А мама всё причёску прилаживала.

— Откуда это?

Я оглянулся. Юхименки уже нет. Значит, я остался хозяином. И я захотел показать, что знаю, как с обезьянкой надо. Я засунул руку в карман и крикнул, как давеча Юхименко:

— Яшка, Яшка! Иди, я тебе что дам!

Все ждали. А Яшка и не глянул — стал чесаться меленько и часто чёрной лапочкой.

До самого вечера Яшка не спускался вниз, а прыгал по верхам: с буфета на дверь, с двери на шкаф, оттуда на печку.

Вечером отец сказал:

— Нельзя её на ночь так оставлять, она квартиру вверх дном переворотит.

И я начал ловить Яшку. Я к буфету — он на печь. Я его оттуда щёткой — он прыг на часы. Качнулись часы и стали. А Яшка уже на занавесках качается. Оттуда — на картину, картина покосилась, — я боялся, что Яшка кинется на висячую лампу.

Но тут уже все собрались и стали гоняться за Яшкой. В него кидали мячиком, катушками, спичками и наконец загнали в угол.

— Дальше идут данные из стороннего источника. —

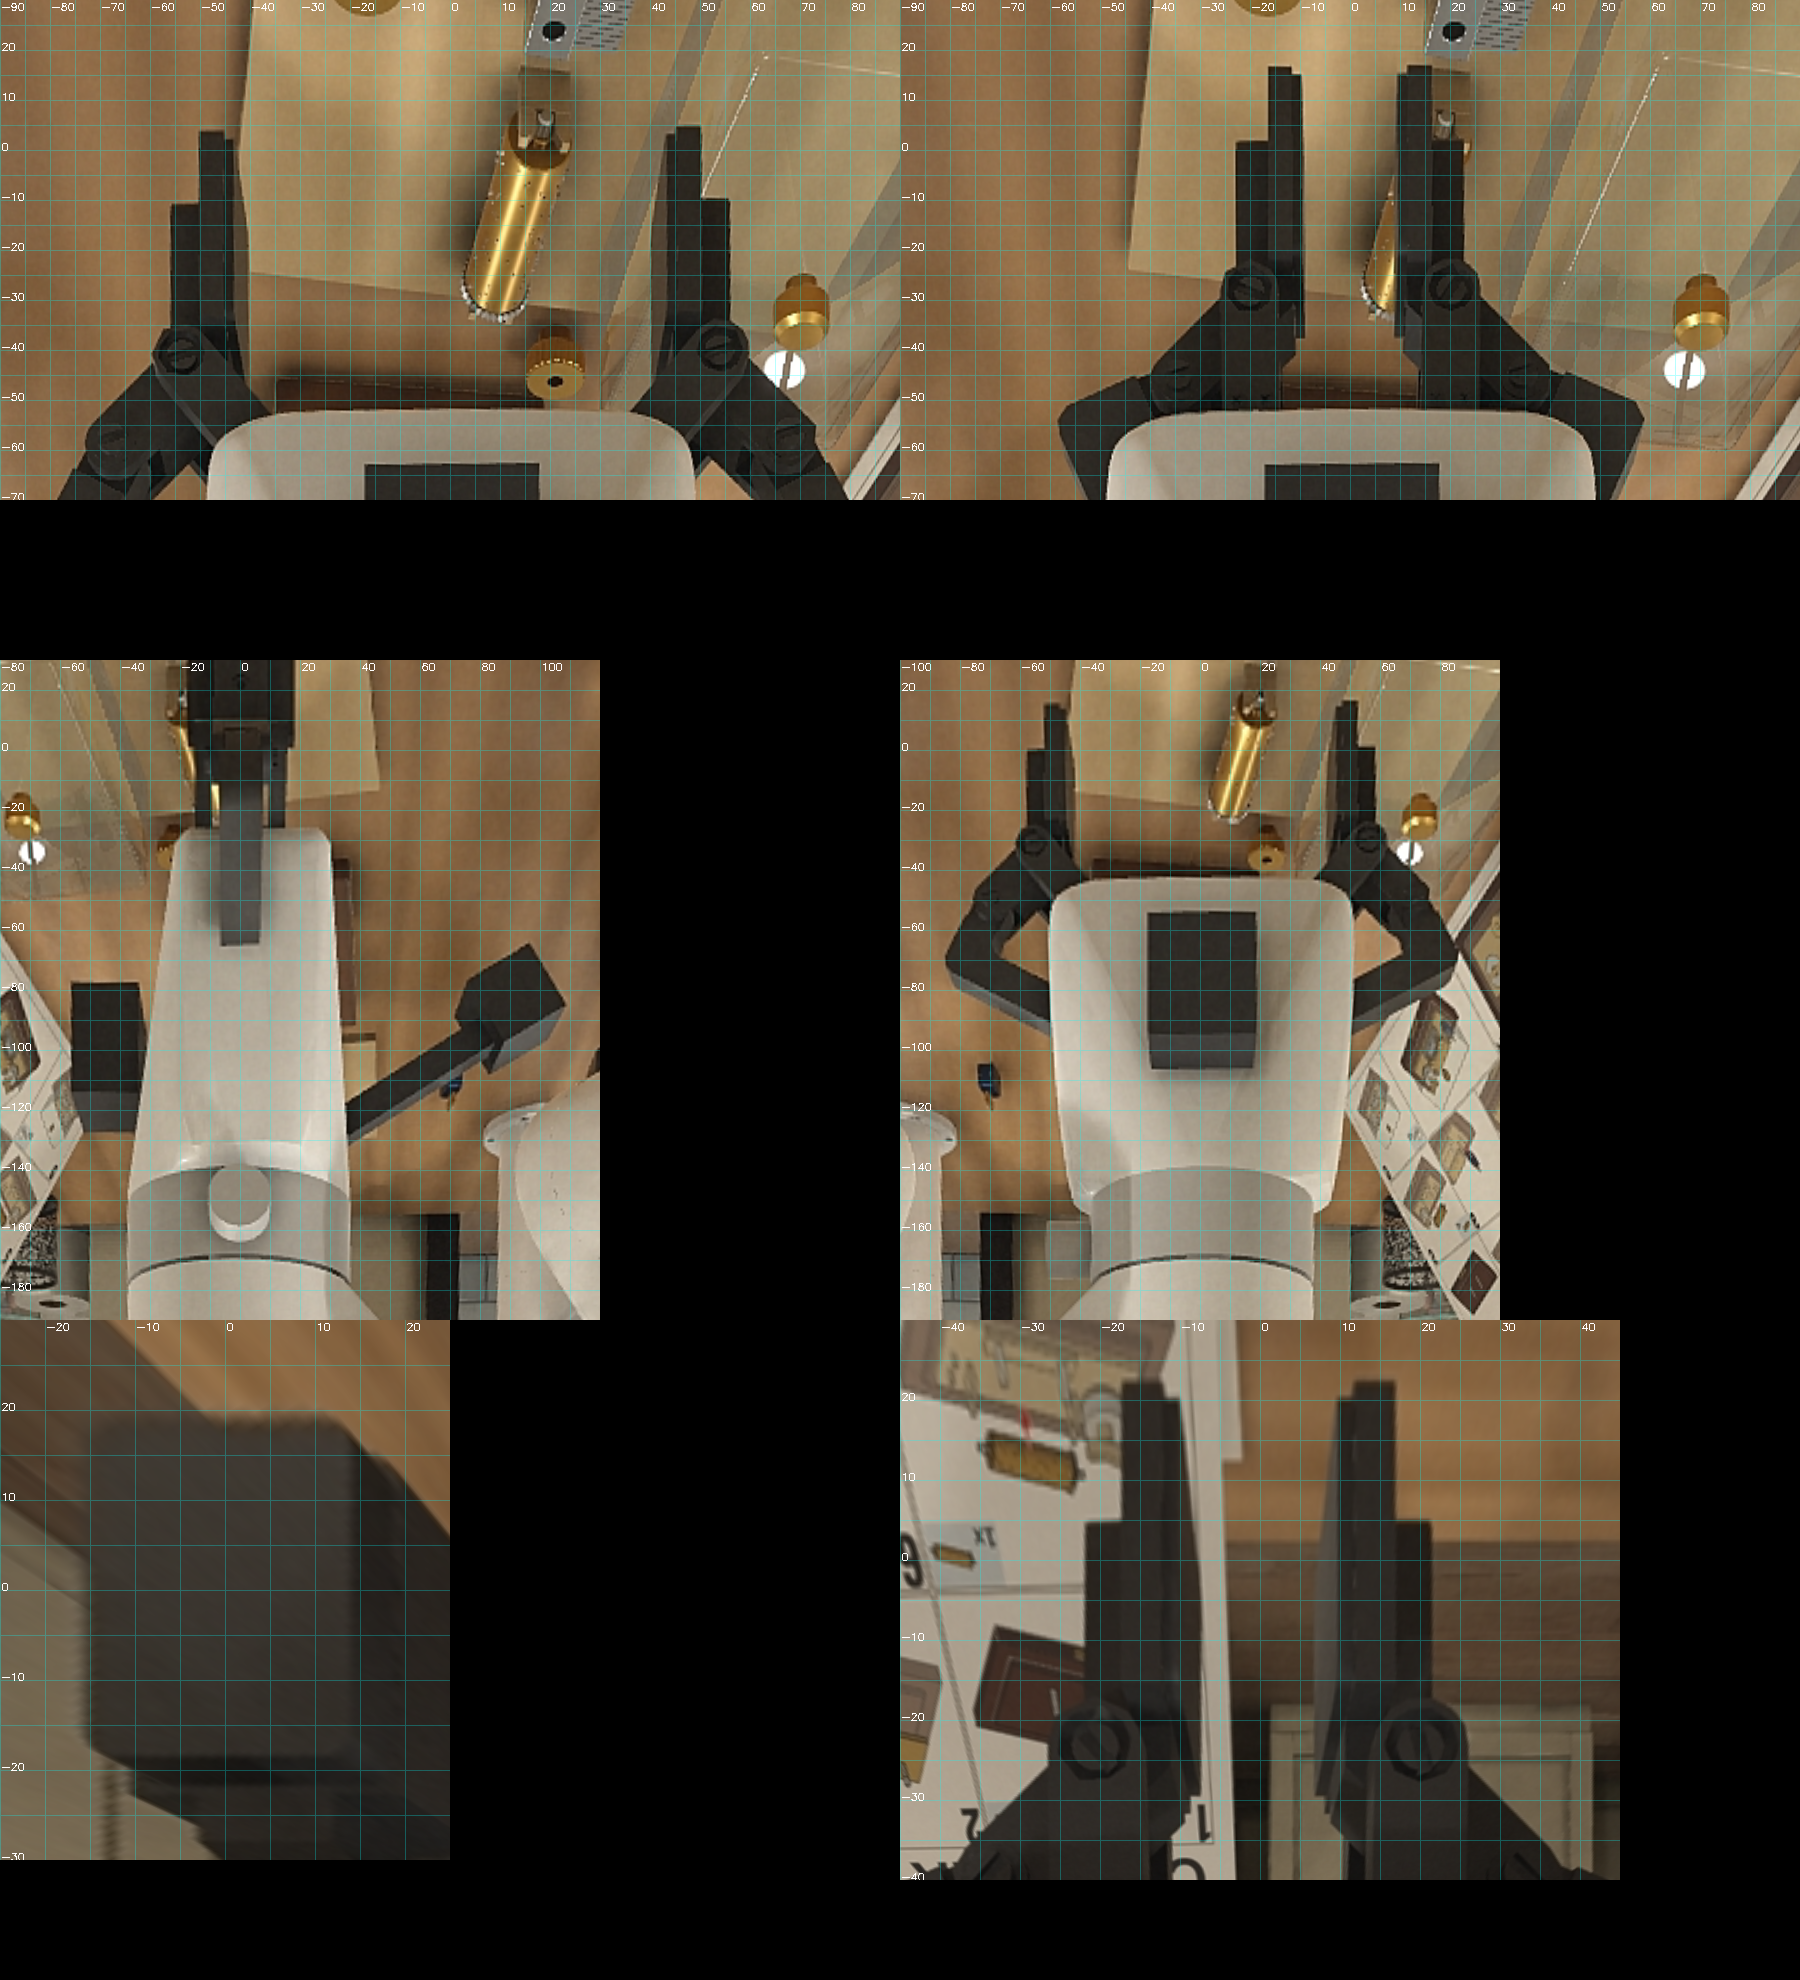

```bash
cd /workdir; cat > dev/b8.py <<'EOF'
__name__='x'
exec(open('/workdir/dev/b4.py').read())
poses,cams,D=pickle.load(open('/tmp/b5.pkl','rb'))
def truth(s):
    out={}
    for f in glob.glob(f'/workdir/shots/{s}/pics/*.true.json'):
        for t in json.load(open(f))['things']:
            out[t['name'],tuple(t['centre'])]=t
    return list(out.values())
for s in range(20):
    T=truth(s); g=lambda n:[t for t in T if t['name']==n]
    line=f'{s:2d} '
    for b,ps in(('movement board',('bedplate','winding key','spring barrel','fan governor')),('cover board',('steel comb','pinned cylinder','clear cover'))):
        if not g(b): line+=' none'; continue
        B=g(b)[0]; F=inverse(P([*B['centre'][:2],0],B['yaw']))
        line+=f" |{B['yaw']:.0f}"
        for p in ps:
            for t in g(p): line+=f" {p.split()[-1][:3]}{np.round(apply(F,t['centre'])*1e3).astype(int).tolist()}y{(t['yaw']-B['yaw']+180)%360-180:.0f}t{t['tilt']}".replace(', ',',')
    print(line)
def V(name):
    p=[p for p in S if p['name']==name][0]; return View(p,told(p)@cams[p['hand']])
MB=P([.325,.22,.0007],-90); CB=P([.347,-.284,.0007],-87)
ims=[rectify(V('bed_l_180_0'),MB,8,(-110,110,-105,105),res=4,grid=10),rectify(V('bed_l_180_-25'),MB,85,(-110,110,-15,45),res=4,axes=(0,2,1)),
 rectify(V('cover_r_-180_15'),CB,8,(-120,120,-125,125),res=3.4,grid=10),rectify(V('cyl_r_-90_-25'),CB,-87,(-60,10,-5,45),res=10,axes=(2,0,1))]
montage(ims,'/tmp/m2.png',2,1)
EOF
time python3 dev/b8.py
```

Яшка прижался к стене, оскалился и защёлкал языком — пугать начал. Но его накрыли шерстяным платком и завернули, запутали.

Яшка барахтался, кричал, но его скоро укрутили так, что осталась торчать одна голова. Он вертел головой, хлопал глазами, и казалось, сейчас заплачет от обиды.

Не пеленать же обезьяну каждый раз на ночь! Отец сказал:

— Привязать. За жилет — и к ножке, к столу.

Я принёс верёвку, нащупал у Яшки на спине пуговицу, продел верёвку в петлю и крепко завязал. Жилет у Яшки на спине застёгивался на три пуговки. Потом я поднёс Яшку, как он был, закутанного, к столу, привязал верёвку к ножке и только тогда размотал платок.